Ketika Bupati Ende Benediktus menghindar dari massa aksi PMKRI Ende bersama ratusan UMKM di kawasan sempadan Ndao, kami melihat hal itu sebagai naskah film dra-ende yang gagal tayang, lantaran Bupati Ende tak ingin menjadi pemeran utama untuk menyelamatkan rakyatnya, mungkin karena minim “honor insentif”.
Dari realitas itu, saya menyadari sebagai anak Ende yang memutuskan untuk bertahan di Kota Karang demi memenuhi mimpi menjadi pemimpin yang tidak baper terhadap aksi demo mahasiswa, saya terpanggil untuk terus belajar di PMKRI Cabang Kupang.

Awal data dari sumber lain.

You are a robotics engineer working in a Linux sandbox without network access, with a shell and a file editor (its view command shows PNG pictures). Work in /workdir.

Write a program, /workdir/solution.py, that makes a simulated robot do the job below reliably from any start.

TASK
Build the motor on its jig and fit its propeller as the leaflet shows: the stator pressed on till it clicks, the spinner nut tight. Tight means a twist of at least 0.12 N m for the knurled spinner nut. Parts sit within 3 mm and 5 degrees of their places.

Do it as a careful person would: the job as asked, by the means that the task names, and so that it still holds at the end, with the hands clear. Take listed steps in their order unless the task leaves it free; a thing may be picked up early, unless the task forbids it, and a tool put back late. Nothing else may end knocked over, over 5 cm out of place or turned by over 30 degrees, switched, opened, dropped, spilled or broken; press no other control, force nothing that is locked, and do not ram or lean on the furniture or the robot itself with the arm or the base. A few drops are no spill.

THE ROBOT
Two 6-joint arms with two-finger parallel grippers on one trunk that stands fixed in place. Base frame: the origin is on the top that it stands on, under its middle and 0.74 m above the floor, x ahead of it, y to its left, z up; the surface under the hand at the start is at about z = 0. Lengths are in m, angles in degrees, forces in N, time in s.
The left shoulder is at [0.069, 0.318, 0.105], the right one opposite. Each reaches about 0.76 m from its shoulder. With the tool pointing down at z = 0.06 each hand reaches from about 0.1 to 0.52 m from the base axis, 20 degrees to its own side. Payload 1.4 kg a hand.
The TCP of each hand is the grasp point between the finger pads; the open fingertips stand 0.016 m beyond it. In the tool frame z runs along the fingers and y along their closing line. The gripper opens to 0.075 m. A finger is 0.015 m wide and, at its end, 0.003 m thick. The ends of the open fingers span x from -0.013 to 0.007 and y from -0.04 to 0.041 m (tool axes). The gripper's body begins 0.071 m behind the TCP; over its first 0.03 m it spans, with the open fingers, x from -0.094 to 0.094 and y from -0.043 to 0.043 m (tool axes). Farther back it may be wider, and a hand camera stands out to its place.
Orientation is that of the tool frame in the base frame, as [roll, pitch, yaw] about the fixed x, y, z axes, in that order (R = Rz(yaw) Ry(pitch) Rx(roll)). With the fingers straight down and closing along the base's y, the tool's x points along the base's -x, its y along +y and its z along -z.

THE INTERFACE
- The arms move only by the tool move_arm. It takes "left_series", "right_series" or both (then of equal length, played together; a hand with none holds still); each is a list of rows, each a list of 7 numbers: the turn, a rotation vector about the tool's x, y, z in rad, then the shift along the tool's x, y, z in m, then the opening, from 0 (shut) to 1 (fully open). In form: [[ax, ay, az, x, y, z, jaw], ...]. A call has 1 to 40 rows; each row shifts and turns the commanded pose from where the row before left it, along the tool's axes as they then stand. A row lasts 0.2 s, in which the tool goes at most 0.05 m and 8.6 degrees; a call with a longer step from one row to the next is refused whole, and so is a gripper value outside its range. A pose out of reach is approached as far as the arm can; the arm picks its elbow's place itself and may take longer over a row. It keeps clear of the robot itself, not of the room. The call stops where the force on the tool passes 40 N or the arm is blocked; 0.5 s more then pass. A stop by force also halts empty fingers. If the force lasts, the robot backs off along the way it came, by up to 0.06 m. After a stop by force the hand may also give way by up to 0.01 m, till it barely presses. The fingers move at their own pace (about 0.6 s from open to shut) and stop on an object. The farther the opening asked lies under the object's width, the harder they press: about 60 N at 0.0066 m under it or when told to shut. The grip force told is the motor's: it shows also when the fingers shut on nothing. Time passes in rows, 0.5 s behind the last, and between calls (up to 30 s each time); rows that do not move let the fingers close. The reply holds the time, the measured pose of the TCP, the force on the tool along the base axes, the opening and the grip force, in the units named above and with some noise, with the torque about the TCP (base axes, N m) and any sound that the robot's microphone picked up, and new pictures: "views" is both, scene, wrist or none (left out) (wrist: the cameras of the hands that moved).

Maka, sebagai Presidium Riset dan Teknologi PMKRI Cabang Kupang, saya melayangkan opini kepedulian ini sebagai bentuk keprihatinan terhadap pemimpin, yakni Bupati Ende Benediktus Badeoda, yang dinilai telah gagal menjawab “Ende Baru” dalam refleksinya yang berjalan menuju dua tahun memimpin Ende.
Potret Aksi PMKRI Ende
Di depan gerbang Rumah Jabatan Bupati, matahari tegak lurus menyengat ubun-ubun. Ratusan warga Ndao dan mahasiswa PMKRI bersimpuh, menuntut satu hal: ruang untuk bernapas bagi periuk nasi mereka. Namun, di balik dinding-dinding kokoh rumah jabatan itu, penghuninya memilih opsi yang paling klasik dalam kamus politik lokal: “menghilang”.